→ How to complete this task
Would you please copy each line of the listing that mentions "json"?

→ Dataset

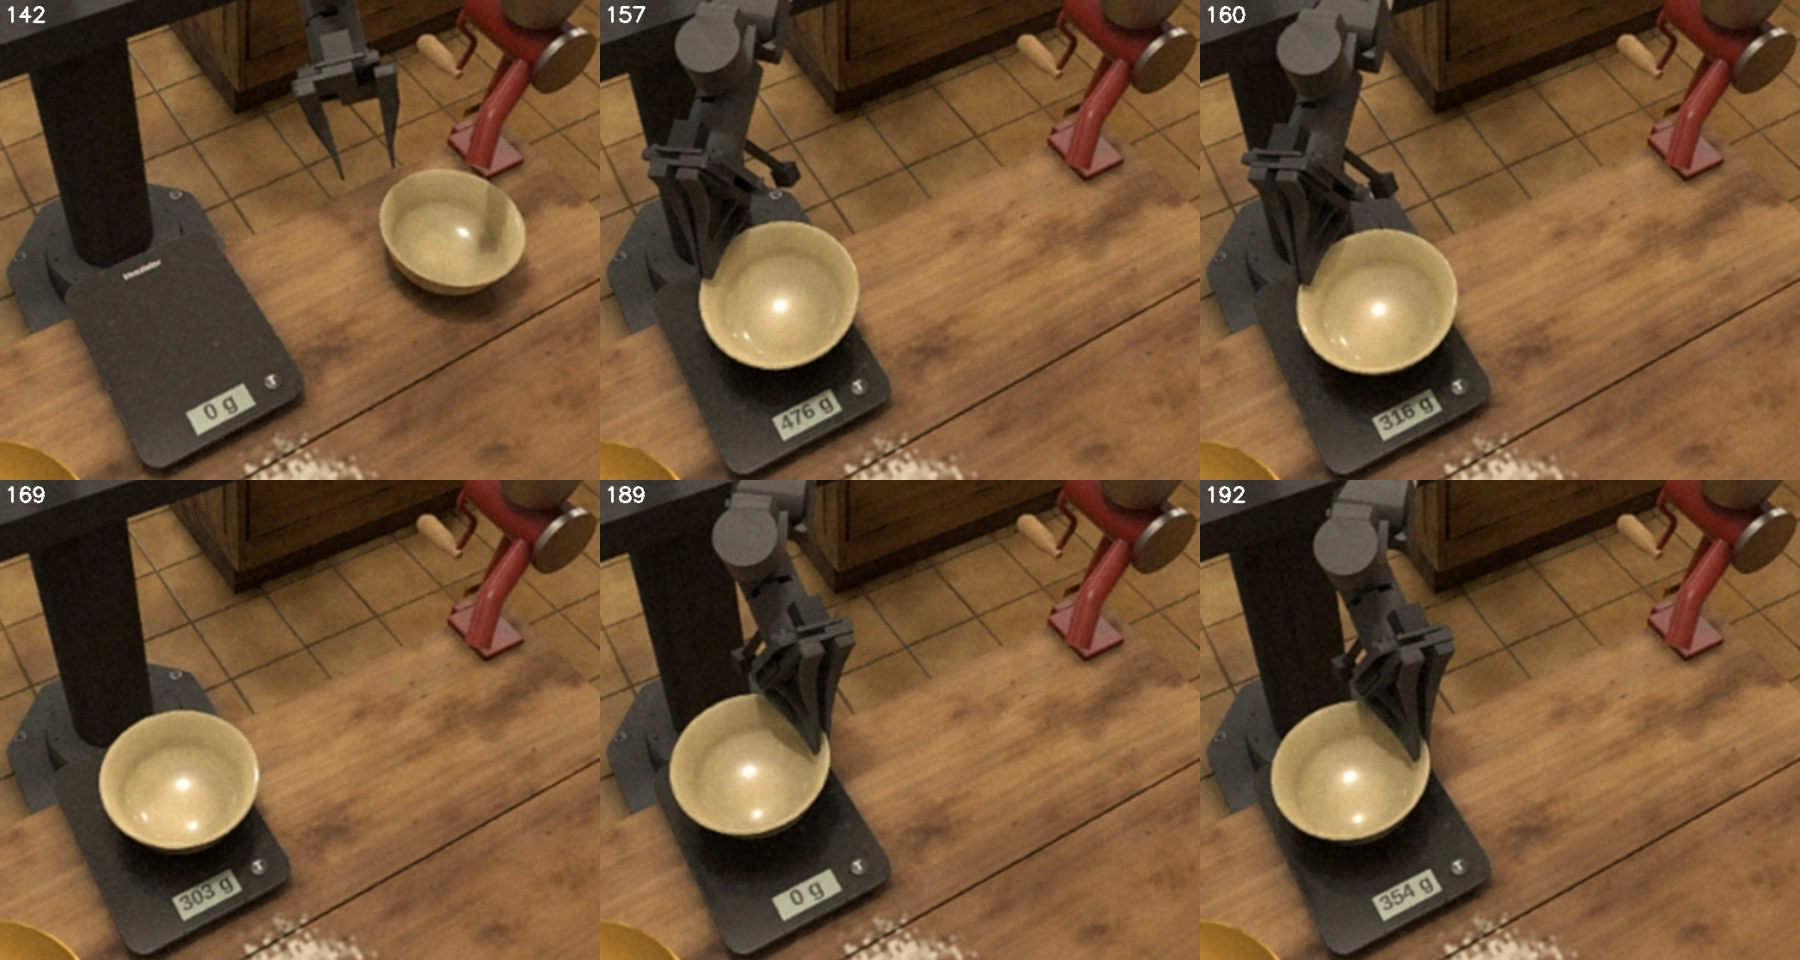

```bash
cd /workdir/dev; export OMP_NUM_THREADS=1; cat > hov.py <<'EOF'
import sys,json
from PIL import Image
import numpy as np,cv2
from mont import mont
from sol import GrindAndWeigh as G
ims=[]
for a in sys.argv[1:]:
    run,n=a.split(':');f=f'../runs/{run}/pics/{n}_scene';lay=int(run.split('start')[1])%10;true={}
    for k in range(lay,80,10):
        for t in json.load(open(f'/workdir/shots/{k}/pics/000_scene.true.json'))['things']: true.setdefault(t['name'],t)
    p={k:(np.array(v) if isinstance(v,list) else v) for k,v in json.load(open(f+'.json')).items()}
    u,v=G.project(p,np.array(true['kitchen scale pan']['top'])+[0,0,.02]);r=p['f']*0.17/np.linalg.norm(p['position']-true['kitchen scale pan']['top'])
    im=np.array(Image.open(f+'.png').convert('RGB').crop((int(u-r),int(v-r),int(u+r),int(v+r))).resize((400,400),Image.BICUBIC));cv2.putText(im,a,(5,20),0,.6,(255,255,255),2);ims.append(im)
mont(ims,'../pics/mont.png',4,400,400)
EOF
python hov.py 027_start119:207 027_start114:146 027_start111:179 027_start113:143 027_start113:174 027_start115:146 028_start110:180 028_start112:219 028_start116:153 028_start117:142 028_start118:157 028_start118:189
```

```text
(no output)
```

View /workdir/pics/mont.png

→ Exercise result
import sys,json
        for t in json.load(open(f'/workdir/shots/{k}/pics/000_scene.true.json'))['things']: true.setdefault(t['name'],t)
    p={k:(np.array(v) if isinstance(v,list) else v) for k,v in json.load(open(f+'.json')).items()}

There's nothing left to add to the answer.